Keeping this distinction present in the forefront of our minds will help us greatly as we think about God. Recently I was finally persuaded of the doctrine of the impassibility of God. The Westminster Confession states that God is "without body, parts, or passions". Oliphint, commenting on the Confession, states that, "whatever God 'feels,' he does so according to his own sovereign plan and not because he is dependent or because something independent of him cause him to re-act to something outside himself." This is a good understanding, though for a more in depth discussion, one can look here. While I was wrestling against the doctrine, one of the main reasons that I came back to was that since we are created in the image of God and we have emotions, God must have emotions like us. It made sense, for a while, but the Eimi/eikon distinction really shines here. I cannot seek to understand God by looking at myself. Nothing in creation can understand God by looking at itself. No, we understand ourselves by looking at God.

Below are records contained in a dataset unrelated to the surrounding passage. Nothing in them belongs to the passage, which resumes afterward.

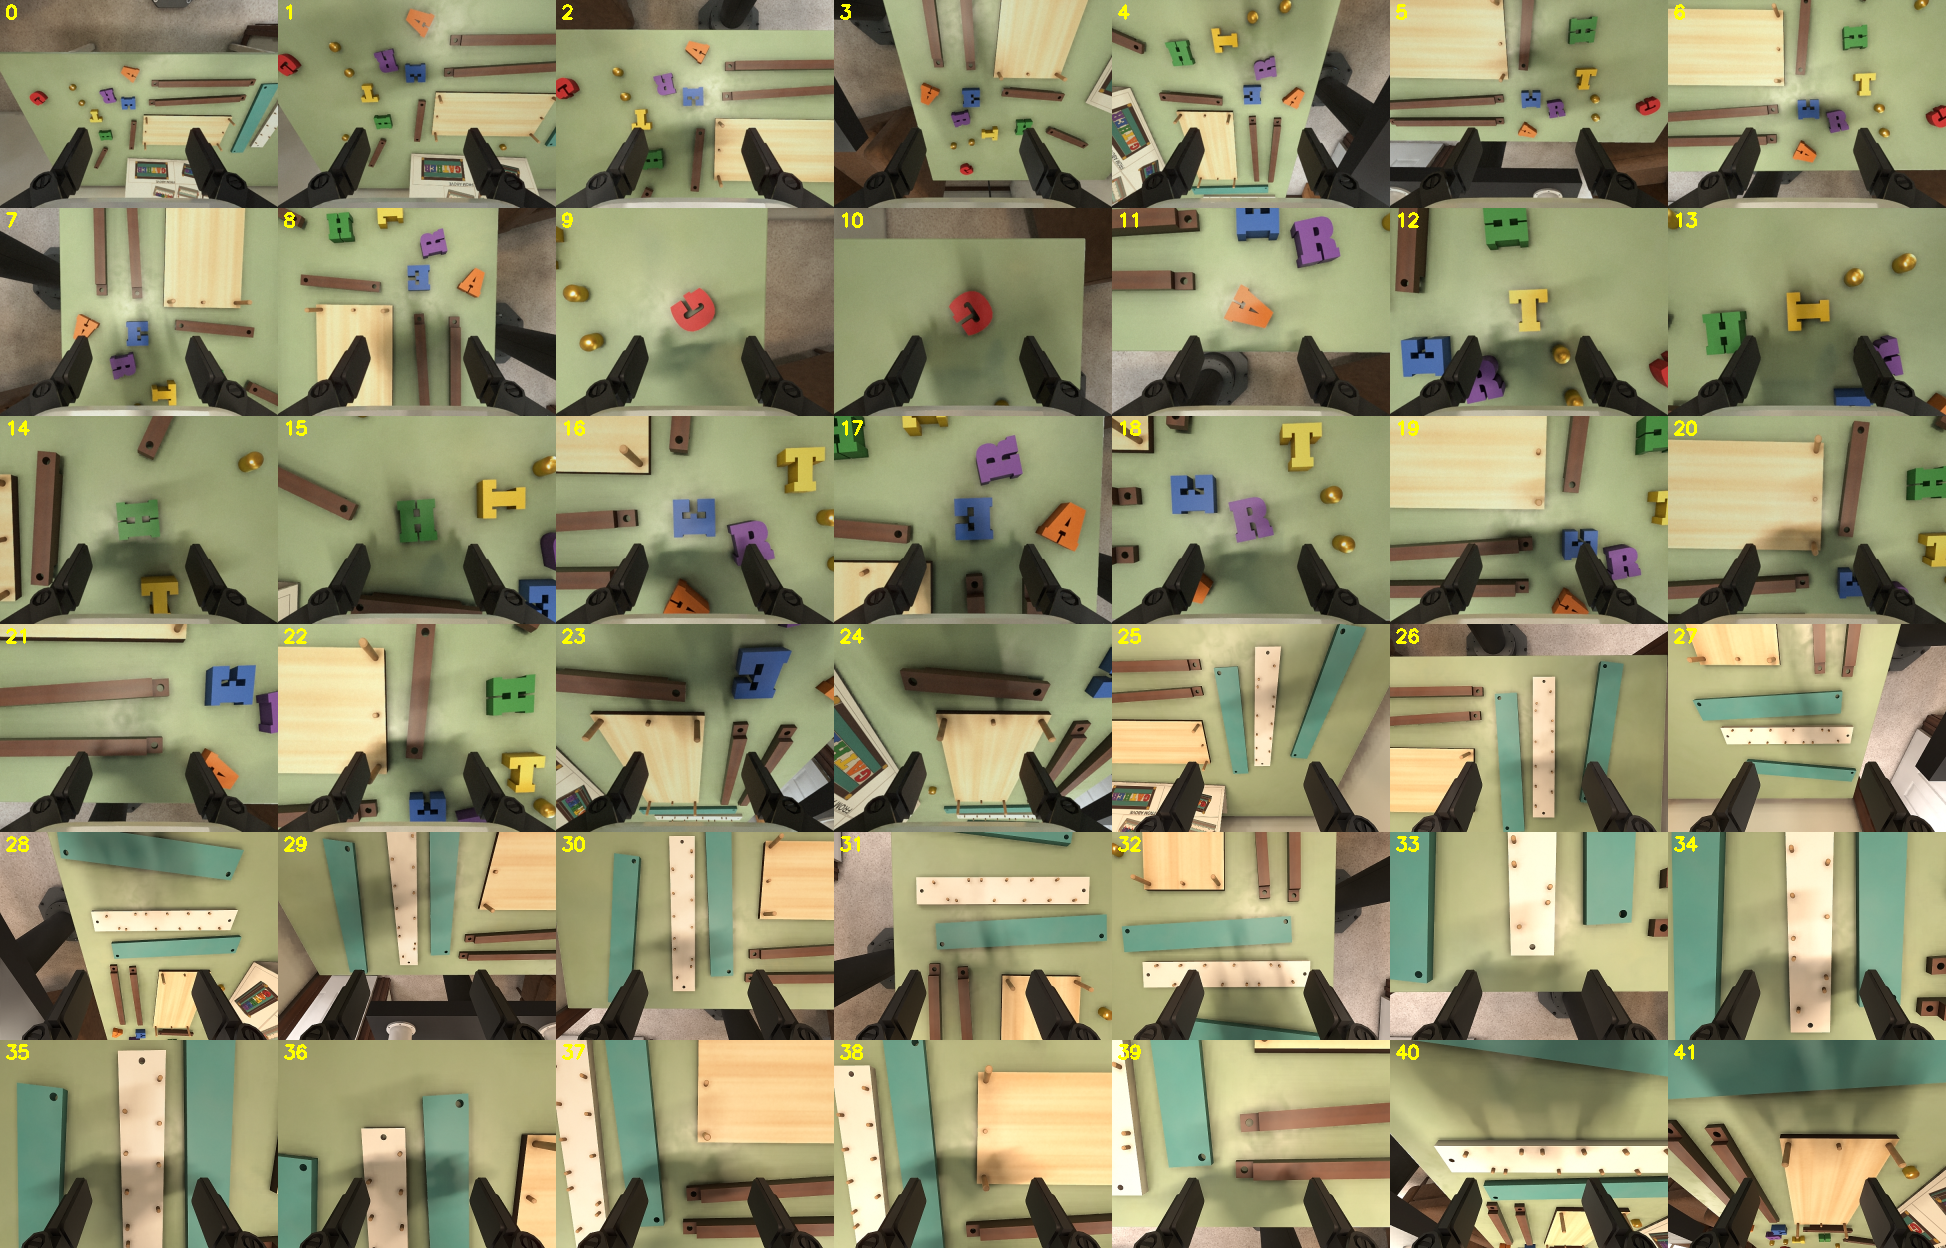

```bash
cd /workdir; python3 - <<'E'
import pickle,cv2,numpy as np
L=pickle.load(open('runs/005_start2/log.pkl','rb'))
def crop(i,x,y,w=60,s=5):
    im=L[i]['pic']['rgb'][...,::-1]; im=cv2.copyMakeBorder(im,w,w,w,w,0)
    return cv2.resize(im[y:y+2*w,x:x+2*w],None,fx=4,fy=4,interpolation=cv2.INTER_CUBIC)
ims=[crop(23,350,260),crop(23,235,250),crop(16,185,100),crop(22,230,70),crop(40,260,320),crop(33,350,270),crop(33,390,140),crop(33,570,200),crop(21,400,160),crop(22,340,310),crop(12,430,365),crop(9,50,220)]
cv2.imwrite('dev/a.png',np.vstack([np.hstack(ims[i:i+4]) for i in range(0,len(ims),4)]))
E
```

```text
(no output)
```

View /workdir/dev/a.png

This type of thinking seems to be very common. People often object to attributes or actions of God as unfair and unjust. While there most certainly is a true fairness and justice, it is not defined by the creature but by the Creator. We can understand, and even appeal to justice and fairness, but the standard by which we appeal to is rooted in the character of God. Examples of this type of flawed thinking come in many forms. If something is important or valuable to us, it must also be so to God. If something is offensive to us (and mankind has many very different standards of what is offensive), it must also be offensive to God. Certainly, to the degree we are reflecting our Creator's perfect will, this may very well be the case. But we are fallen and tainted by sin. While we still do reflect the image of God, in a sense, that image is tainted. This is why when we seek to understand God by using our reflection, we have everything entirely backwards. Oliphint says rightly that, "no matter how accurate the translation, the original does not, and could not, become the translated." We are the reflection of God (true, yet imperfect until the consummation), God is not the reflection of us. How are to think about these things? As we seek to understand who God is, as he is revealed in Scripture, we will then understand who we are more accurately.
It is good to keep things in perspective. The eikon (creation) is the reflection of the Eimi (Creator). A confusion of this reality creates God in our own image, which is the nature of idolatry. Let us keep this distinction before us as we continue to strive in our understanding of I AM WHO I AM.